施耐德拎着一壶茶水进来,给宁简也倒上一杯的同时说:“这是我同事给我,他们说是中国的甜水,叫……”
“米雪饼城!”
哦,蜜雪冰城。
宁简品了一口,不扫兴地咂舌:“好水。”
施耐德露出赞同的目光,叙旧结束,沙漏旋转,今日的谈话正式开启。
“最近怎么样?你已经很久没有来过了,这次是又遇到困难了吗?还是想要调整一下压力状况?”
“最近……”
“我好像想起来了一些东西,一些……人,一段往事。”
从医院出来,宁简去了趟宠物店。
原本只是想买些罐头,结果店员火眼金睛,一看他就是新手猫爸,推荐了一堆看似华美,实则无用的小玩意。

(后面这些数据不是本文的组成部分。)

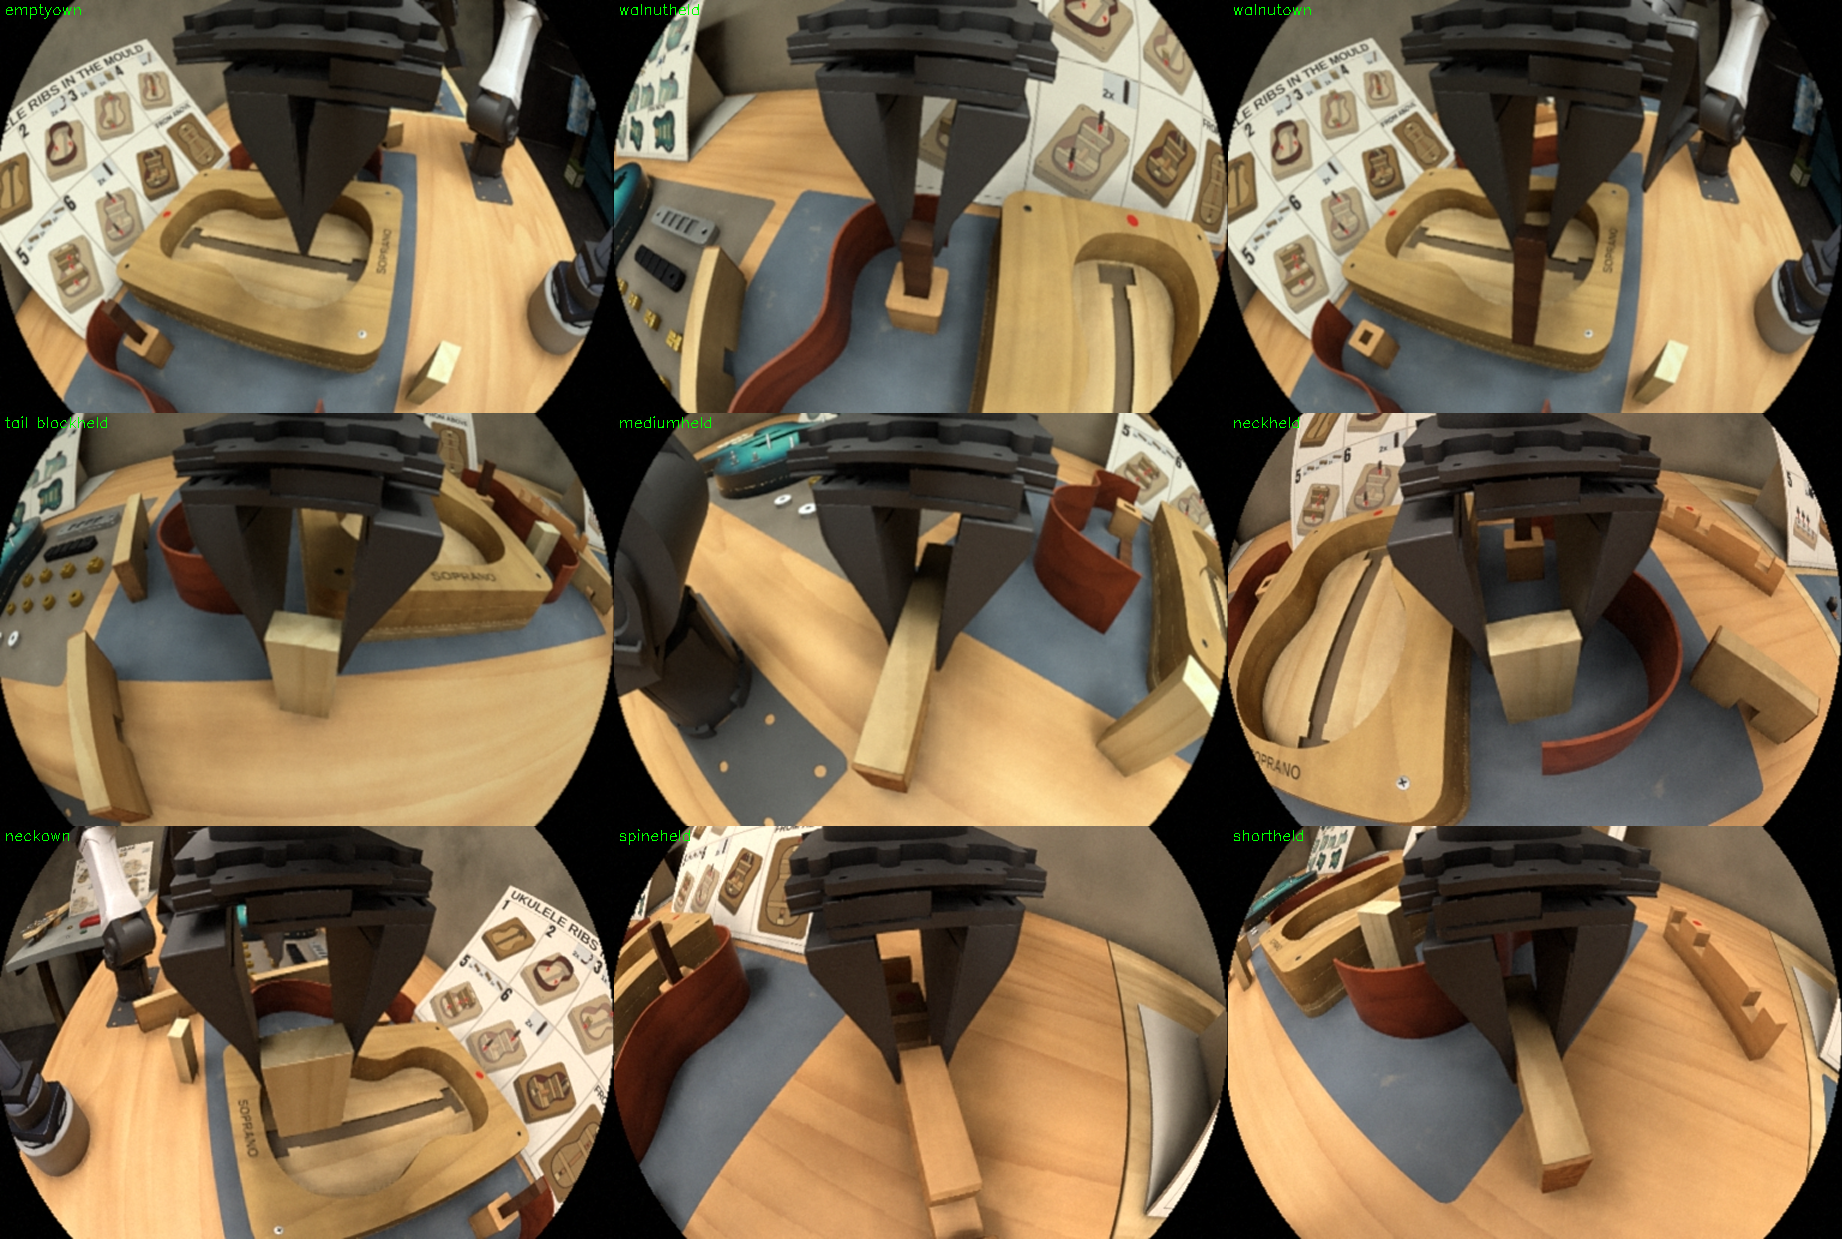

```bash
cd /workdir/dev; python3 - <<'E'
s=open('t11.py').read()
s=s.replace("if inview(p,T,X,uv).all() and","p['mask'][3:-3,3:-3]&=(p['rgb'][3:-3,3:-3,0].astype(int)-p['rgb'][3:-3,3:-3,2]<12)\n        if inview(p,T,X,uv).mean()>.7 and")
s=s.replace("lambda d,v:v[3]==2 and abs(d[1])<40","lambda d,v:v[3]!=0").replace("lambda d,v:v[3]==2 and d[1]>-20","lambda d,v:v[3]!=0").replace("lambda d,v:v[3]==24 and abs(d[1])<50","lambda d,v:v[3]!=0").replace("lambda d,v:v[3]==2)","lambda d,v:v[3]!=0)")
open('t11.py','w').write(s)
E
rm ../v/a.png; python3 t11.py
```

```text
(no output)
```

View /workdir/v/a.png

正愁着是应该打包这些东西直接上门,还是先搬回家,有时间分批次拿过去时,应知予就给他发消息,问他事情办的如何。
宁简干脆一五一十交代了。
一刻钟,低调又高调的卡宴停在路边。
“你那么快就下班了?”宁简惊讶于他的速度。
“工作永远是做不完的,”应知予尽职尽责地搬着东西,“这是彩礼?”
宁简:“……你怎么不说是嫁妆。”
应知予笑:“也可以是。”
美得你。
东西放了满满一后备箱,宁简上车系上安全带,顺手将手里的塑料袋搁在中控储物盒上。
“回黄岗巷?”应知予单手打着方向盘。
宁简‘嗯哼’一声。
车辆平稳地行驶在道路上,应知予稍稍偏头,“今天你说的有事,是去医院?”
医院的袋子就大喇喇摆在一边,莱仕私人医院。
宁简点点头,并没有掩饰,“是啊。查查健康状况,毕竟身体是革命的本钱。”
“医生说我今天如果吃不到小酥肉,红烧狮子头,猪蹄……”
报菜名似地,叨叨了一堆,他最后总结:“我就要营养不良了。”
应知予笑了:“那这个医生还挺负责任的,连营养食谱都列了清单。”
宁简表情拽拽的,“专业的好吧。”
插科打诨地把看病这事儿绕过去,应知予认真开车,宁简稍稍眯了一会儿。
等到熟悉的巷子,在养精神的十几分钟里,应知予把车驶入窄巷,就差停在他家门口了。
车速降了下来,宁简有所察觉,他睡眼惺忪,“到了?”
应知予轻轻‘嗯’了声,解开安全带,“那些嫁妆要不要留下点?”
还真是给点阳光就灿烂了!
“等等,”宁简制止他开车门的动作,“那边蹲着的不会是狗仔吧?”
应知予顺着他的视线望过去,一家面馆,坐着一男一女,两人边吃面,边盯着对面暗着灯的小屋。
长凳上还放着两个巨大无比的相机。
有古代剑客那味儿了,剑就是老婆,现在大炮也是。
宁简催促他,“快走快走,开出去。”
“……我是让你拿不出手了吗。”应知予有些凉凉地开口。
宁简看他一眼,快速道:“你不懂,被狗仔缠上很烦的,明天的头条什么都能爆出来,p图、AI换脸你懂吧?”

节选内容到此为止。